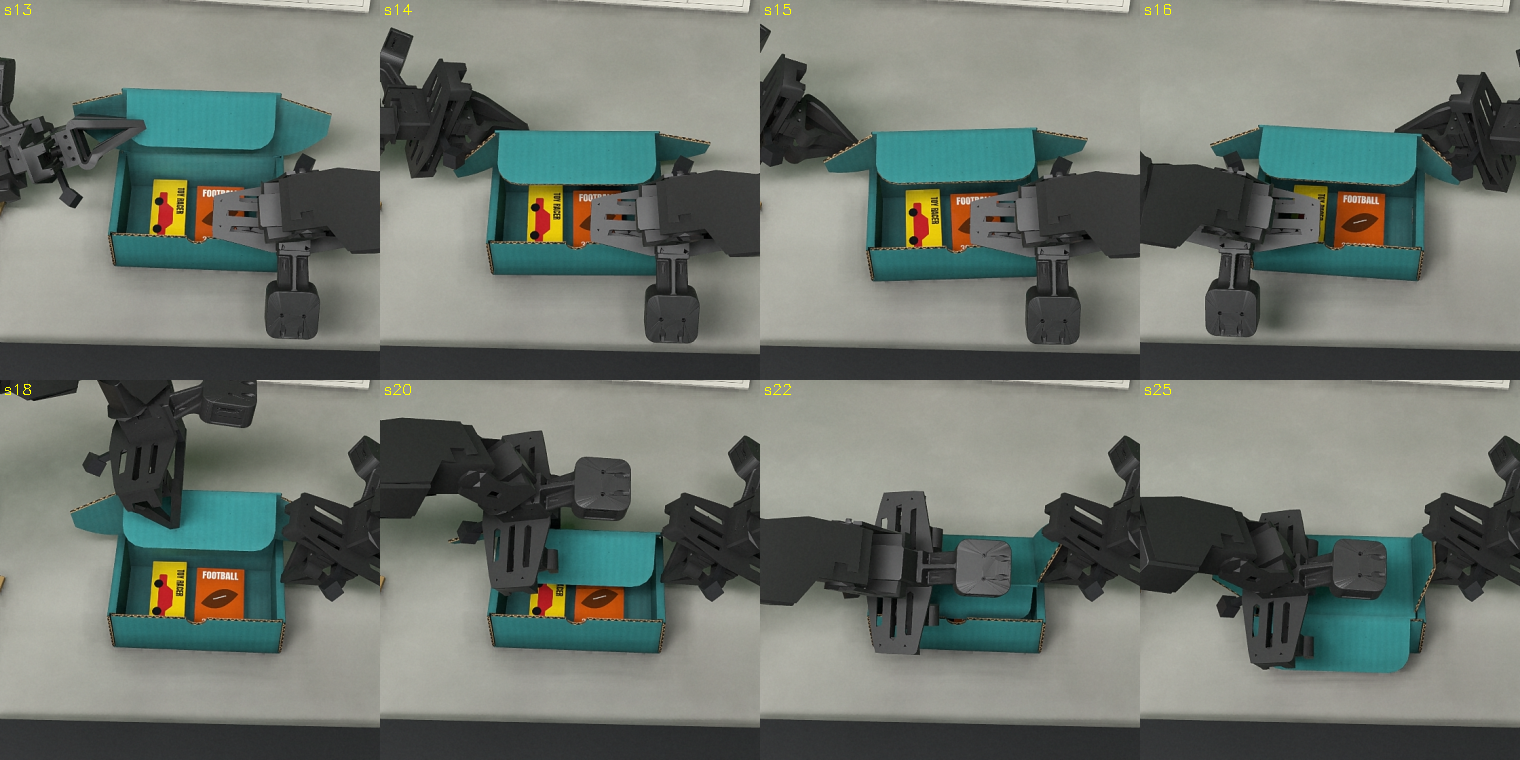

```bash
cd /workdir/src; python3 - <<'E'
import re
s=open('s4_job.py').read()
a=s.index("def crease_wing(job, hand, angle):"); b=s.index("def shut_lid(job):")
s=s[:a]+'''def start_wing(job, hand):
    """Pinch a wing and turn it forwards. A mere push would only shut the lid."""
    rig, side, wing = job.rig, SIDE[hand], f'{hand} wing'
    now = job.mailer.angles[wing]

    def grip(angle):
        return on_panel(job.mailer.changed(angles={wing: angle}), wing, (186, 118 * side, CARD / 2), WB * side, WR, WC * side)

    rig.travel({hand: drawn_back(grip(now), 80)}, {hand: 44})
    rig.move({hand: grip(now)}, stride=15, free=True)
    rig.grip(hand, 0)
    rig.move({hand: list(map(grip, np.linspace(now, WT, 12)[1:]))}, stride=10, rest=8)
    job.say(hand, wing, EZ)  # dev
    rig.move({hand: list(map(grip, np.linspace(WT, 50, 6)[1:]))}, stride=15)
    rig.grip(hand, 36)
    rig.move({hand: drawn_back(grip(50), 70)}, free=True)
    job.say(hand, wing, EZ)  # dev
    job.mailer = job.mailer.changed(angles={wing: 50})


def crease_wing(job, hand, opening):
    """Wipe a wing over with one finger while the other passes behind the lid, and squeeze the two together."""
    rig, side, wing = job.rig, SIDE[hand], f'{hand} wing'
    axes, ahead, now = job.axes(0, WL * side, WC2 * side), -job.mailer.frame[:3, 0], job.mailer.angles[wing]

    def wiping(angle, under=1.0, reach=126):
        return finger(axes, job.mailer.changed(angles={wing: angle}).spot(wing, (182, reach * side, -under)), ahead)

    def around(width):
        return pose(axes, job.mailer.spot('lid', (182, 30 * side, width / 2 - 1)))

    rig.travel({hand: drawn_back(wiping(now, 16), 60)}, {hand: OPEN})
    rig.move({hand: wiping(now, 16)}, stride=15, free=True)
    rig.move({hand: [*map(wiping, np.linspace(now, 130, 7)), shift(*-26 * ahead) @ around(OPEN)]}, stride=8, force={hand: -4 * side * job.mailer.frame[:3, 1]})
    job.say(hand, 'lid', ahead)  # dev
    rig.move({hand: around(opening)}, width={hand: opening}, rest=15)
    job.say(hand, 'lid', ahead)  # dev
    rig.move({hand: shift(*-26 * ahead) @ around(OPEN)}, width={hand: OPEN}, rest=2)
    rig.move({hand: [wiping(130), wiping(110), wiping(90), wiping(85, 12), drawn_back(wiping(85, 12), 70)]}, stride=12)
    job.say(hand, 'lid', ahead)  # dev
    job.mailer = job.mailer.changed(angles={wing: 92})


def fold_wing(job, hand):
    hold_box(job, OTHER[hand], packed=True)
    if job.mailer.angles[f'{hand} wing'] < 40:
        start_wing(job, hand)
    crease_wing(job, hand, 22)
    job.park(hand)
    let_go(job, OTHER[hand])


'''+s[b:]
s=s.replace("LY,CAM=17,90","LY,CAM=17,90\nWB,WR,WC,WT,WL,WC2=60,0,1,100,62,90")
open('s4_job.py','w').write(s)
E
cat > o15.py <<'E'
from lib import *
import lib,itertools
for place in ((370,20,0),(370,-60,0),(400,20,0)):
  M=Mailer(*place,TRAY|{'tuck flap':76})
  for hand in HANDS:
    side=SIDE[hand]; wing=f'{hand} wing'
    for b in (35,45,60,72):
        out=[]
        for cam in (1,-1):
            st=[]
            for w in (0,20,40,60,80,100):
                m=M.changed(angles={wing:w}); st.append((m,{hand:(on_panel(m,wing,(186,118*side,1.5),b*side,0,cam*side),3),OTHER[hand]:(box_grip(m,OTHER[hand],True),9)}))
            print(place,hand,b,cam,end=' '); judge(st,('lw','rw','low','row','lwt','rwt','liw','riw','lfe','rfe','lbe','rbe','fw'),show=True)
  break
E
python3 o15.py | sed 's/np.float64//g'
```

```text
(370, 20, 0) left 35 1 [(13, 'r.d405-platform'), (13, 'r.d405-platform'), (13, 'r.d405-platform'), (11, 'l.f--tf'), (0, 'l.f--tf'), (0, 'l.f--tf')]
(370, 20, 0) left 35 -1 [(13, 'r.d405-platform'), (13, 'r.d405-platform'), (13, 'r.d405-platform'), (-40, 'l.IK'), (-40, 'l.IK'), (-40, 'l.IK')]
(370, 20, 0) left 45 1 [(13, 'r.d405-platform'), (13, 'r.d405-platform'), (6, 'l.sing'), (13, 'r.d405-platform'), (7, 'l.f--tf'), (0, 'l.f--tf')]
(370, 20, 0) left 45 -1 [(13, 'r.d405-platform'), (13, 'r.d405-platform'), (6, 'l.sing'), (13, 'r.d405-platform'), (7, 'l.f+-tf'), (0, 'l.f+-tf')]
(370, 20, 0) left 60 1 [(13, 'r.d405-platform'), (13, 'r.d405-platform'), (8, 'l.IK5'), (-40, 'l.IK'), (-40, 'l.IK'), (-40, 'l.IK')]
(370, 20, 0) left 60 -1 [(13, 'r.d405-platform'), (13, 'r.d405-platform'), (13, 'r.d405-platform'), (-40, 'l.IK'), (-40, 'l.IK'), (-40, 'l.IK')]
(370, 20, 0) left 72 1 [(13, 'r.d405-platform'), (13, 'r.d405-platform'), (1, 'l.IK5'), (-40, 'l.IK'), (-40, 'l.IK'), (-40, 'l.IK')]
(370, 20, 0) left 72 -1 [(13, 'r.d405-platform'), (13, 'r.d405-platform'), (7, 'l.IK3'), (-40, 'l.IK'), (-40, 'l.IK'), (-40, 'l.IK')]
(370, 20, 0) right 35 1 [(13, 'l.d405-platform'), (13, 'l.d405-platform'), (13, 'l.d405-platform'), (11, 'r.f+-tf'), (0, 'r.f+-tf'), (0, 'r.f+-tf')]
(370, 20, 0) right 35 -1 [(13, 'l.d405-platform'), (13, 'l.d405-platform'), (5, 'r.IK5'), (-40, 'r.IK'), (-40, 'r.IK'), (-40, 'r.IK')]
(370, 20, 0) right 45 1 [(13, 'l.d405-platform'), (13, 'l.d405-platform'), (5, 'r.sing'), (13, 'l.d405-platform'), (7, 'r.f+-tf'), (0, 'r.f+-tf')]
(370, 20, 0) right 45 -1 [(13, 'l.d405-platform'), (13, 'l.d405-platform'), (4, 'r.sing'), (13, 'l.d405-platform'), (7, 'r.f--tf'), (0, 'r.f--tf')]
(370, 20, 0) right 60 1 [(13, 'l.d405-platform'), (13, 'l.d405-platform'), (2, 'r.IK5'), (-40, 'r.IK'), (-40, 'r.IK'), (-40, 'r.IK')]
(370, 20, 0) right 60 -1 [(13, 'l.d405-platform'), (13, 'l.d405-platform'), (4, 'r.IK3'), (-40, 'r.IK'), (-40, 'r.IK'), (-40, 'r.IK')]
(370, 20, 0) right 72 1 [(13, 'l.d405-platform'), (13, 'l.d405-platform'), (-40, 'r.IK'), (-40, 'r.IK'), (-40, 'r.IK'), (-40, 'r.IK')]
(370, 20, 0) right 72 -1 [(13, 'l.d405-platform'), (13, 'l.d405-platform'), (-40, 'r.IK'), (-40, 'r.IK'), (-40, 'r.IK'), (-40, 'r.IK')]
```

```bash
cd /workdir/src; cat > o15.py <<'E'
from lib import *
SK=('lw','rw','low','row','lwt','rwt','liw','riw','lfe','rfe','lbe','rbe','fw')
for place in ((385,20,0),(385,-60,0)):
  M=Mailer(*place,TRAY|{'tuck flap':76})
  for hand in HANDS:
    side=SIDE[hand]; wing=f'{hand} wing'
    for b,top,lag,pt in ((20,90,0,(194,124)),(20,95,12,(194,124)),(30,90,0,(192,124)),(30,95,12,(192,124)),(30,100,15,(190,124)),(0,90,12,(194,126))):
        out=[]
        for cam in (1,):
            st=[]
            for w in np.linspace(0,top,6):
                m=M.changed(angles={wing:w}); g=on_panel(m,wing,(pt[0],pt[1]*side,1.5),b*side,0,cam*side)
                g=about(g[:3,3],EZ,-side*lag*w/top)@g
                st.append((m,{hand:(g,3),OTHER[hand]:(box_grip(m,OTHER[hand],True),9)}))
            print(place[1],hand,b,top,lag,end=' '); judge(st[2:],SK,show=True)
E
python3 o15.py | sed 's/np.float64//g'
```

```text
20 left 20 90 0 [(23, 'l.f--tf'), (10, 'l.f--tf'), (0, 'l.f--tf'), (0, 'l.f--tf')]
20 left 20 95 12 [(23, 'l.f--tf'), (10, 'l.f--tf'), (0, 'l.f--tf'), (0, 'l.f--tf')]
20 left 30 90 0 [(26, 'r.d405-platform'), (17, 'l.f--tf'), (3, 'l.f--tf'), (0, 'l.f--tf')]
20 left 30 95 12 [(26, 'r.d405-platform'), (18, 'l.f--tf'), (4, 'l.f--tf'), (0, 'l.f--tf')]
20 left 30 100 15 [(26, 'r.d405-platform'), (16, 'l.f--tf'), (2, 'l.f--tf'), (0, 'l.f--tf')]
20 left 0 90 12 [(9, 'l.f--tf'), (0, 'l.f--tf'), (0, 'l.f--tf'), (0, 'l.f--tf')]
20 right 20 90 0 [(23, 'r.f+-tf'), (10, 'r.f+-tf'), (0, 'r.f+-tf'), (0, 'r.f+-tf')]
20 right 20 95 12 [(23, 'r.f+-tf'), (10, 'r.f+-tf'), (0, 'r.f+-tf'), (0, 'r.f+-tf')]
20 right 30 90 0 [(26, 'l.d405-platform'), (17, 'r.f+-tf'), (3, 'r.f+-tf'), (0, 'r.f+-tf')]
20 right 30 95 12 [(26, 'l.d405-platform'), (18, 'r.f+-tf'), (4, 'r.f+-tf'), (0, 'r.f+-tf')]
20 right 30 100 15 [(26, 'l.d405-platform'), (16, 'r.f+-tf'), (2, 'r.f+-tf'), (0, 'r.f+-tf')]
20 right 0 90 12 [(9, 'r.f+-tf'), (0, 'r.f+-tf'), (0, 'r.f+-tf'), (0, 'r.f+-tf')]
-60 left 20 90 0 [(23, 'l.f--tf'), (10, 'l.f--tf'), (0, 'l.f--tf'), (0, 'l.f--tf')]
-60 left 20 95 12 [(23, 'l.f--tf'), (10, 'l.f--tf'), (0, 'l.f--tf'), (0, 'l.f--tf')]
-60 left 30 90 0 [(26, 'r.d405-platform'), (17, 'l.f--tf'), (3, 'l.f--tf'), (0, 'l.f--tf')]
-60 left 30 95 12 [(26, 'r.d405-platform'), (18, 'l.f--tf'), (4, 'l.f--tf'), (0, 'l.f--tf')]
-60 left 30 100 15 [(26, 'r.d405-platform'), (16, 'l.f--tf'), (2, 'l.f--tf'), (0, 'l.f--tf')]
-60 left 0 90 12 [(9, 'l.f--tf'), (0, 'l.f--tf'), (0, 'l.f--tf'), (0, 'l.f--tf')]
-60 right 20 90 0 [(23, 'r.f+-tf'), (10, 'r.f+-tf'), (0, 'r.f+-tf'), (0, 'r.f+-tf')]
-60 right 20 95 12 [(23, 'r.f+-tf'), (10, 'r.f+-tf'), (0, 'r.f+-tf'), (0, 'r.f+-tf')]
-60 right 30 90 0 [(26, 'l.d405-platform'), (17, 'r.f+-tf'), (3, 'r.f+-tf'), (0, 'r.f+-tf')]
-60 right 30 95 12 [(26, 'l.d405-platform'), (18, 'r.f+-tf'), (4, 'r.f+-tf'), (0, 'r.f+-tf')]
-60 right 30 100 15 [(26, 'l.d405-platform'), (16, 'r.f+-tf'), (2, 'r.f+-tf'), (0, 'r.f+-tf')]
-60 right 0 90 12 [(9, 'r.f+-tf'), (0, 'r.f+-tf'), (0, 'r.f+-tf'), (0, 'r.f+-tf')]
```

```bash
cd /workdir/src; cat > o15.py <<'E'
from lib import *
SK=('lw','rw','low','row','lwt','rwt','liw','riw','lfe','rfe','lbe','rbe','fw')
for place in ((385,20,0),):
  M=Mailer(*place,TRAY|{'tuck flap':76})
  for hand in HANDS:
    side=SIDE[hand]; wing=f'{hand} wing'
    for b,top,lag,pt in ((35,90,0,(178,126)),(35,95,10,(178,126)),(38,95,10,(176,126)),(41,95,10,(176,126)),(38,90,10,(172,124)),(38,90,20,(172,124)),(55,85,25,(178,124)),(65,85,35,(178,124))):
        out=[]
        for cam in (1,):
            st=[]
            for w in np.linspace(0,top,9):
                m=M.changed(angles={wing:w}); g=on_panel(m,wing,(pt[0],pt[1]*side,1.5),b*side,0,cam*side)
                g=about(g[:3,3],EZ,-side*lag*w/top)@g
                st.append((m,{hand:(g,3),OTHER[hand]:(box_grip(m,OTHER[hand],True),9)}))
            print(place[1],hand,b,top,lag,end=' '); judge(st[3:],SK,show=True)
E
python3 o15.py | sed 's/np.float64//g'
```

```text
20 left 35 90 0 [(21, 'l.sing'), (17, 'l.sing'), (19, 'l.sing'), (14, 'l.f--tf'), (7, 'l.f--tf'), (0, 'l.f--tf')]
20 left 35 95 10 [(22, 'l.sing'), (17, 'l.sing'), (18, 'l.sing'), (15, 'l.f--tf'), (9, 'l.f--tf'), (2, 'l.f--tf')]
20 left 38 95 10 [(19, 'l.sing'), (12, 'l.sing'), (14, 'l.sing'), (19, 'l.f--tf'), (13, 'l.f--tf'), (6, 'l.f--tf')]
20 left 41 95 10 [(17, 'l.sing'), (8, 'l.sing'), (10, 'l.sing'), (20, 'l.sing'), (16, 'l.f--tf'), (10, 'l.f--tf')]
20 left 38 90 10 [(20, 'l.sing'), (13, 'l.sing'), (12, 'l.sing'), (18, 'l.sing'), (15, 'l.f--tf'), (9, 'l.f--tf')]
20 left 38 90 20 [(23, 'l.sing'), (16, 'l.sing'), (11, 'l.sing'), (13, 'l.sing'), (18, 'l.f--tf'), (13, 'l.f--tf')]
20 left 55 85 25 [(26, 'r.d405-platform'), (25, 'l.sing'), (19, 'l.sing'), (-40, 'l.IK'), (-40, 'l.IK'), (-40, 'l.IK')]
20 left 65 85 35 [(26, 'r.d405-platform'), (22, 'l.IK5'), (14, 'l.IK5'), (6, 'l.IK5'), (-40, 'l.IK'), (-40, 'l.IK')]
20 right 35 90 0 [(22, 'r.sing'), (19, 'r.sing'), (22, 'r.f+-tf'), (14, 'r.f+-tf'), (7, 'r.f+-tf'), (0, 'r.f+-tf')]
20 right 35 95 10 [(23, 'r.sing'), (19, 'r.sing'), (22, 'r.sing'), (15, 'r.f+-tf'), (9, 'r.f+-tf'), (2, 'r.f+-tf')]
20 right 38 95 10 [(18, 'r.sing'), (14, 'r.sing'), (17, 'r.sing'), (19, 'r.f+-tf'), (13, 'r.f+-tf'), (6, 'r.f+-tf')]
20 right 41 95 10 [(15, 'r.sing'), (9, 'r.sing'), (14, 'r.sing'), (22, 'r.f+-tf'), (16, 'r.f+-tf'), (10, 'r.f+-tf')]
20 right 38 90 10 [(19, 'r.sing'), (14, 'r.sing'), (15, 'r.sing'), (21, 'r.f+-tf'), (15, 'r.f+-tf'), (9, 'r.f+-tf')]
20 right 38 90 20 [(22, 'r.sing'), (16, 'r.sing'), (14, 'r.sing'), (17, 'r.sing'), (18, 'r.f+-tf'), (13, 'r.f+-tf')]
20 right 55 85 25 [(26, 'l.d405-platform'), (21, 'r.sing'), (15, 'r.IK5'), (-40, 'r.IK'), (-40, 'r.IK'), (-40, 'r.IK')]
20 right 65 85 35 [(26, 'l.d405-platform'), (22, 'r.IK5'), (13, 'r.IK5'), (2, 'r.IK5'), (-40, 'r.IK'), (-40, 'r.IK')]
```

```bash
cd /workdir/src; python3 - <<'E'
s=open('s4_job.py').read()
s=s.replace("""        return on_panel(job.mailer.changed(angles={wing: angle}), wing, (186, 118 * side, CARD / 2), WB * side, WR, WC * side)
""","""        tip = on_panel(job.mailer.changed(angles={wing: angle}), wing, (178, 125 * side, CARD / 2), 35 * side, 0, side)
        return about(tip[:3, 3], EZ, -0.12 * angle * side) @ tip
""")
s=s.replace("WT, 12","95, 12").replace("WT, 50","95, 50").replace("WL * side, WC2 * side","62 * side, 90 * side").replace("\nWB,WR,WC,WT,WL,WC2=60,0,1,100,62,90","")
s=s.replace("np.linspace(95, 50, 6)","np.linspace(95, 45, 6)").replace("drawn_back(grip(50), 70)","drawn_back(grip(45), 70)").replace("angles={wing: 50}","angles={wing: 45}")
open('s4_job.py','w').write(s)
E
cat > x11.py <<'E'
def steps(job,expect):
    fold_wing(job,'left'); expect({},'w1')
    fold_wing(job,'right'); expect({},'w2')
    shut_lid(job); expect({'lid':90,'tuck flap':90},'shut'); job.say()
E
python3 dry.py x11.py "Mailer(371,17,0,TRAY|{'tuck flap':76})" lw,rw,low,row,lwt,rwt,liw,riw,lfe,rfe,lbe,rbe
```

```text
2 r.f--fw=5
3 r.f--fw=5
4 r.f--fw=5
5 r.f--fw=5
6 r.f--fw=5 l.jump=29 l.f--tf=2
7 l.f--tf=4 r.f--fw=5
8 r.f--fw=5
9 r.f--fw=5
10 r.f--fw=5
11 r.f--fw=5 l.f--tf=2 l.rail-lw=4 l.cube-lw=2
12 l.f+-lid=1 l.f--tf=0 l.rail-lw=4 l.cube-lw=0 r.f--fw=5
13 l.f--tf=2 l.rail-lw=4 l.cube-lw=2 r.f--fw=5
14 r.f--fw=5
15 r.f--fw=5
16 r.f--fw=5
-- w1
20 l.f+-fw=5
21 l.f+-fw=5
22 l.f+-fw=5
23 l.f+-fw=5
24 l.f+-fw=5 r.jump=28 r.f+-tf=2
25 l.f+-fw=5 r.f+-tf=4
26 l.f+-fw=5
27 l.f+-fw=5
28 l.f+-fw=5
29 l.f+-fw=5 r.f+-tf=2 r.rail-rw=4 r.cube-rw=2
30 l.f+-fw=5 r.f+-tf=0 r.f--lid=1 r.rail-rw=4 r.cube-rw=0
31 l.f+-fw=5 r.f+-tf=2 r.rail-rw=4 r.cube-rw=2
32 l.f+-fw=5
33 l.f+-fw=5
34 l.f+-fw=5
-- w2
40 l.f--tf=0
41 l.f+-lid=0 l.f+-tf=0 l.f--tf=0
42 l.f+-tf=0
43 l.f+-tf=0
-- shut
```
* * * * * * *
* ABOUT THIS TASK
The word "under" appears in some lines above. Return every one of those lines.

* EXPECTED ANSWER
    def wiping(angle, under=1.0, reach=126):
        return finger(axes, job.mailer.changed(angles={wing: angle}).spot(wing, (182, reach * side, -under)), ahead)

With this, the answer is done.